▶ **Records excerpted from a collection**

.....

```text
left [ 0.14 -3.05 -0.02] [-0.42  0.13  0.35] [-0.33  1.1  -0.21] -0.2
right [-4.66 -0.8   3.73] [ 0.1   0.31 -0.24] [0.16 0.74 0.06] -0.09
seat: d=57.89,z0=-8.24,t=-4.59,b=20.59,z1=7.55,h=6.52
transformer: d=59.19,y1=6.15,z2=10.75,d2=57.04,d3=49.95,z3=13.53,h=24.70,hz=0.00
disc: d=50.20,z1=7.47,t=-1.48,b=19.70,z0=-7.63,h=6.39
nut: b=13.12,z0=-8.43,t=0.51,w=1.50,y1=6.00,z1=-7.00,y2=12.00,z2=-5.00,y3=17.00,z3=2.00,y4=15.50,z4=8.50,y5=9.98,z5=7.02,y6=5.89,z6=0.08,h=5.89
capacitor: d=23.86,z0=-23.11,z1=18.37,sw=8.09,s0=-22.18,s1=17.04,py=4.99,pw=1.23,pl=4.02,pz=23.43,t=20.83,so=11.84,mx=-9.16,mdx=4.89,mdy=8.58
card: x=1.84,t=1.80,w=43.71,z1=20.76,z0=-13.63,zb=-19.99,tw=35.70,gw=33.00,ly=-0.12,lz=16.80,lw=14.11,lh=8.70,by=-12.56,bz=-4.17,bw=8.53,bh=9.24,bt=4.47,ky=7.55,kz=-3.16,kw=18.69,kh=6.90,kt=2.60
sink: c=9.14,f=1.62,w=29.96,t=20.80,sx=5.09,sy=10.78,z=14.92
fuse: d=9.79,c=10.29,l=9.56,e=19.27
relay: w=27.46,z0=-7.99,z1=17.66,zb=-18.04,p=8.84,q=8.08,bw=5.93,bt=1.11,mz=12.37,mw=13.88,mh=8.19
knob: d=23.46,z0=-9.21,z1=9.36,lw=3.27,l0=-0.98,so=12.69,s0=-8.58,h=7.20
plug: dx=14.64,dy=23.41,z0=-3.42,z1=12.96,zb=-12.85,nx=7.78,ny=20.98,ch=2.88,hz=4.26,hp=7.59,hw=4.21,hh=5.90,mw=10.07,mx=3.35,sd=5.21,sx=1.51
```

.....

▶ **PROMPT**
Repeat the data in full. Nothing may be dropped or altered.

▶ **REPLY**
```text
left [ 0.14 -3.05 -0.02] [-0.42  0.13  0.35] [-0.33  1.1  -0.21] -0.2
right [-4.66 -0.8   3.73] [ 0.1   0.31 -0.24] [0.16 0.74 0.06] -0.09
seat: d=57.89,z0=-8.24,t=-4.59,b=20.59,z1=7.55,h=6.52
transformer: d=59.19,y1=6.15,z2=10.75,d2=57.04,d3=49.95,z3=13.53,h=24.70,hz=0.00
disc: d=50.20,z1=7.47,t=-1.48,b=19.70,z0=-7.63,h=6.39
nut: b=13.12,z0=-8.43,t=0.51,w=1.50,y1=6.00,z1=-7.00,y2=12.00,z2=-5.00,y3=17.00,z3=2.00,y4=15.50,z4=8.50,y5=9.98,z5=7.02,y6=5.89,z6=0.08,h=5.89
capacitor: d=23.86,z0=-23.11,z1=18.37,sw=8.09,s0=-22.18,s1=17.04,py=4.99,pw=1.23,pl=4.02,pz=23.43,t=20.83,so=11.84,mx=-9.16,mdx=4.89,mdy=8.58
card: x=1.84,t=1.80,w=43.71,z1=20.76,z0=-13.63,zb=-19.99,tw=35.70,gw=33.00,ly=-0.12,lz=16.80,lw=14.11,lh=8.70,by=-12.56,bz=-4.17,bw=8.53,bh=9.24,bt=4.47,ky=7.55,kz=-3.16,kw=18.69,kh=6.90,kt=2.60
sink: c=9.14,f=1.62,w=29.96,t=20.80,sx=5.09,sy=10.78,z=14.92
fuse: d=9.79,c=10.29,l=9.56,e=19.27
relay: w=27.46,z0=-7.99,z1=17.66,zb=-18.04,p=8.84,q=8.08,bw=5.93,bt=1.11,mz=12.37,mw=13.88,mh=8.19
knob: d=23.46,z0=-9.21,z1=9.36,lw=3.27,l0=-0.98,so=12.69,s0=-8.58,h=7.20
plug: dx=14.64,dy=23.41,z0=-3.42,z1=12.96,zb=-12.85,nx=7.78,ny=20.98,ch=2.88,hz=4.26,hp=7.59,hw=4.21,hh=5.90,mw=10.07,mx=3.35,sd=5.21,sx=1.51
```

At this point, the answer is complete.